«Quasi un anno fa ha varato un decreto-fuffa che non aggiungeva un euro per tagliare le liste d’attesa, oggi in aula al Senato ha fatto il solito scaricabarile, questa volta addossando le responsabilità alle Regioni. Basta, la smetta di scappare e prenda atto delle conseguenze delle sue azioni: i tagli alla sanità pubblica devono finire, ci sono quasi cinque milioni di italiani che non riescono a curarsi». La segretaria del Pd replica a Giorgia Meloni che, al “premier time” a palazzo Madama, ha spiegato che non è colpa del governo se le liste d’attesa negli ospedali non si accorciano, ma appunto delle Regioni.

Schlein è deputata, dunque non è in quell’aula. Ma il fatto che dichiari a stretto giro dà la misura di quanto le opposizioni aspettavano il confronto, rimandato due settimane fa per la morte di papa Francesco. Anche, se non soprattutto, per la passerella mediatica annessa.

Giuseppe Conte, anche lui deputato, fa di meglio: si presenta al Senato e si è accomoda in tribuna da dove vuole «stare vicino» ai suoi parlamentari. Alla fine sovrastandoli davanti ai giornalisti: «Sono venuto perché volevo cercare di capire se abbiamo una premier che scende da Marte e viene sulla Terra, oppure abbiamo un ologramma».

Il confronto in aula è ruvido. Matteo Renzi, con discreta faccia di bronzo visti i trascorsi – nel 2016 ha perso un referendum costituzionale su cui aveva scommesso la sua sorte politica, poi si è “solo” dimesso da palazzo Chigi – le chiede se lei se ne andrà in caso di sconfitta ai referendum (si parla delle riforme costituzionali, il premierato e la separazione delle carriere della magistratura).

Per la premier è una battuta servita su piatto d’argento: «Senatore Renzi, non farò mai niente che abbia già fatto lei». Il capogruppo M5s Stefano Patuanelli la butta sull’ironia, declama la definizione della parola «supercazzola» tratta dall’Enciclopedia Treccani. Carlo Calenda (Azione) prende di petto le spese militari e le contesta che il ministro Crosetto «ha detto che il 2 per cento (del Pil per le spese militari, ndr) lo raggiungeremo attraverso meccanismi di spostamento di poste di bilancio: ma questo è un gioco delle tre carte».
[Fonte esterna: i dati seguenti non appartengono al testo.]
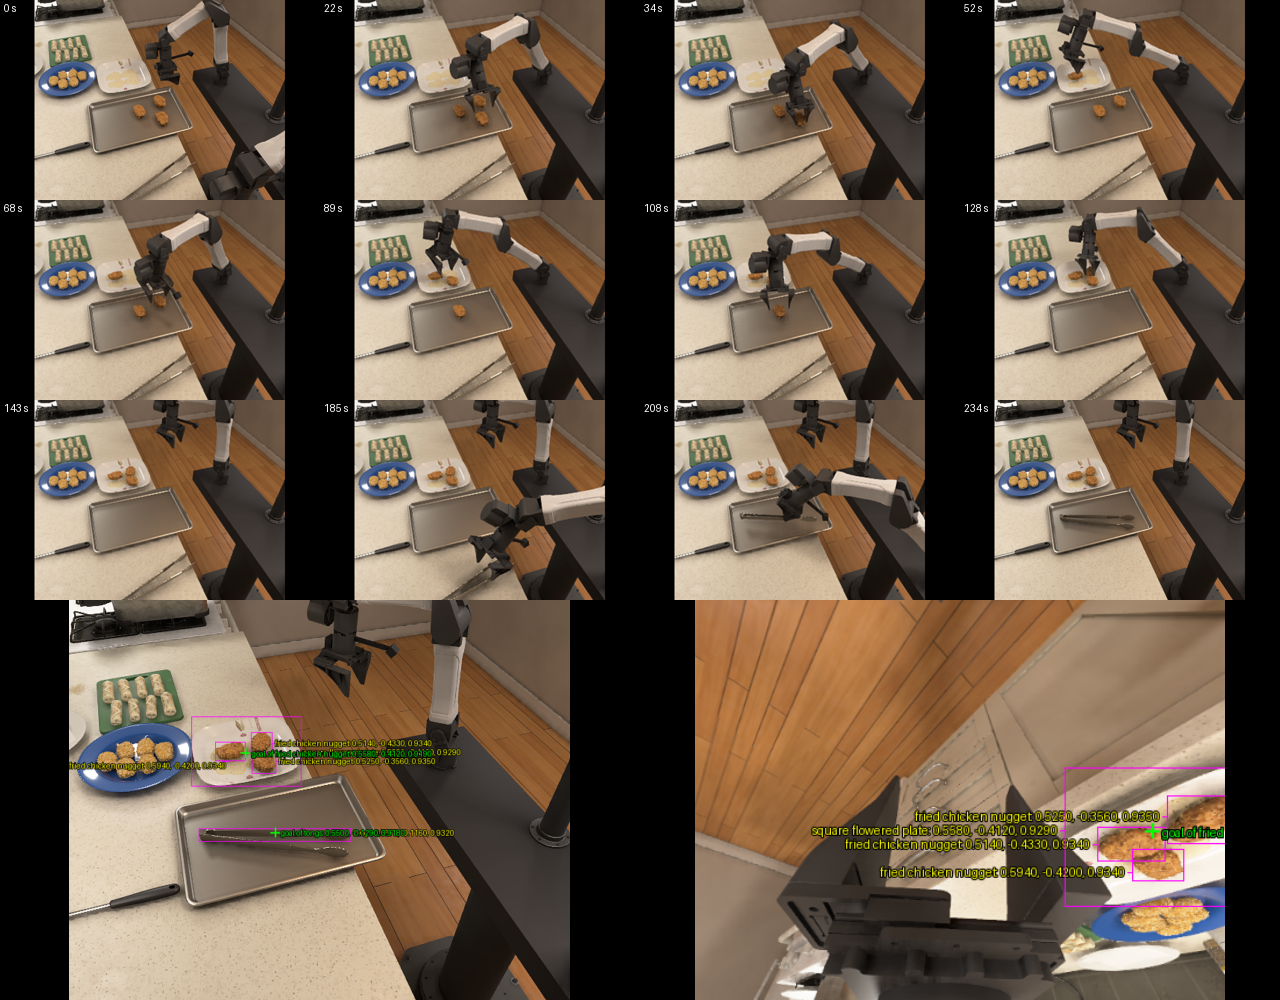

Tema caldissimo, ma più a sinistra che a destra. Meloni assicura che il 2 per cento sarà raggiunto. M5s e Avs hanno già detto no. Anche il Pd, in teoria: ma mezzo gruppo dirigente vuole votare sì.

Il silenzio su Gaza

Dalla sinistra radicale arrivano toni più drammatici: «Lei è l’unico presidente del Consiglio europeo che non ha detto, come Trump, mezza parola su quello che sta succedendo a Gaza», attacca Peppe De Cristofaro, presidente del gruppo misto e esponente di Avs, «Perché? Un po’ perché evidentemente lei condivide la politica dello Stato di Israele, un po’ perché è talmente subalterna al presidente degli Stati Uniti che non può proferire verbo».

Il tema unisce Pd, M5s e Avs, che hanno depositato una mozione comune. In mattinata i capigruppo non hanno approvato il calendario d’aula perché la maggioranza nega un’informativa del ministro Tajani sulla crisi mediorientale e intenzioni di Netanyahu di rioccupare la Striscia di Gaza.

Il presidente dei senatori dem Francesco Boccia insiste sul tasto: «Il governo venga in aula a dirci quale è la posizione italiana su Gaza. Un ulteriore silenzio suonerebbe come complicità con le azioni criminali del governo israeliano». Pochi minuti dopo l’aula boccia la richiesta.